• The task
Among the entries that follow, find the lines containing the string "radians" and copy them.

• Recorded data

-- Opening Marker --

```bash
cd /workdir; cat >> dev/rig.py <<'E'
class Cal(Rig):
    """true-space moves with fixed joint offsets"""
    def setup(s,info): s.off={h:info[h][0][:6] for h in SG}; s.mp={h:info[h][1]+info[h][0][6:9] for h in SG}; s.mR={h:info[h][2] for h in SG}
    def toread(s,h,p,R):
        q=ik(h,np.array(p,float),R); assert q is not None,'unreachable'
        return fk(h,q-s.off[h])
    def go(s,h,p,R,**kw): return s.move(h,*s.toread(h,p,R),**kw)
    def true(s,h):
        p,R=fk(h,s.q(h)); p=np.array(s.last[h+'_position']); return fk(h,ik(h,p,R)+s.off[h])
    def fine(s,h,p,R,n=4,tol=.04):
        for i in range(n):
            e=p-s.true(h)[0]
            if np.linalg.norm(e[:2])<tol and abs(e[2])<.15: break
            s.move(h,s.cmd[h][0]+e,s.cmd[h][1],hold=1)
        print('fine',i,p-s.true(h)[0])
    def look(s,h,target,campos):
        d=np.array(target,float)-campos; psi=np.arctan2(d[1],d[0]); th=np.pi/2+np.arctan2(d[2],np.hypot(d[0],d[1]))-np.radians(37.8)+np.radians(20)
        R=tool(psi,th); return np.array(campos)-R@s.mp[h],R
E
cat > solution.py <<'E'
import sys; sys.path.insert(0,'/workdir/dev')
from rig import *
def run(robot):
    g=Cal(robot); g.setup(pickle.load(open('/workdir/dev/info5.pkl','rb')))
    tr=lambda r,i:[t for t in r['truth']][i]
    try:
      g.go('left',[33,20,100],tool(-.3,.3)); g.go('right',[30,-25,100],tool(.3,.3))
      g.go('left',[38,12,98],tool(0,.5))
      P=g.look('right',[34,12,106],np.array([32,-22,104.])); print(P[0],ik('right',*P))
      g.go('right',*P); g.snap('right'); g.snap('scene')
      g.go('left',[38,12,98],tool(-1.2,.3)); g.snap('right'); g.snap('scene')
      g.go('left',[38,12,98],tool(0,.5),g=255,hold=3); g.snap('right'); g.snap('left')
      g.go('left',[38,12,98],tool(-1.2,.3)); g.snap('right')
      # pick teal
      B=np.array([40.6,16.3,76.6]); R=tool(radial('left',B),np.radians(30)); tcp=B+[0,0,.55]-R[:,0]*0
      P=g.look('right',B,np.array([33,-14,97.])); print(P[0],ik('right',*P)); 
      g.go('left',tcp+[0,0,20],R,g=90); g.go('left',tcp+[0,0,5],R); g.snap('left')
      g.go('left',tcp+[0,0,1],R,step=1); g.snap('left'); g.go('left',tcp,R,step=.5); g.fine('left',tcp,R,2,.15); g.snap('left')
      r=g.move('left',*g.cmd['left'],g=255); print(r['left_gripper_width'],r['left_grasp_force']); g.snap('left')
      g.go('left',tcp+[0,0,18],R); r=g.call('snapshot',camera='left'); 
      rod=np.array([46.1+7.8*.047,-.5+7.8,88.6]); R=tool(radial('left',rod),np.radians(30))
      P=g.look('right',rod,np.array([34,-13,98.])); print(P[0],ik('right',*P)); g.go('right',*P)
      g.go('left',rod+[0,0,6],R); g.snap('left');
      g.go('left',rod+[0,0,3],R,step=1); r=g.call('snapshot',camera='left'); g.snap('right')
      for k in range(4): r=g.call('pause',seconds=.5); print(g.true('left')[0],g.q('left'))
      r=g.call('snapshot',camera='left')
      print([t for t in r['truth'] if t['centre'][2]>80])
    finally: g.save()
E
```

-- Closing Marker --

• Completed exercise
        d=np.array(target,float)-campos; psi=np.arctan2(d[1],d[0]); th=np.pi/2+np.arctan2(d[2],np.hypot(d[0],d[1]))-np.radians(37.8)+np.radians(20)
      B=np.array([40.6,16.3,76.6]); R=tool(radial('left',B),np.radians(30)); tcp=B+[0,0,.55]-R[:,0]*0
      rod=np.array([46.1+7.8*.047,-.5+7.8,88.6]); R=tool(radial('left',rod),np.radians(30))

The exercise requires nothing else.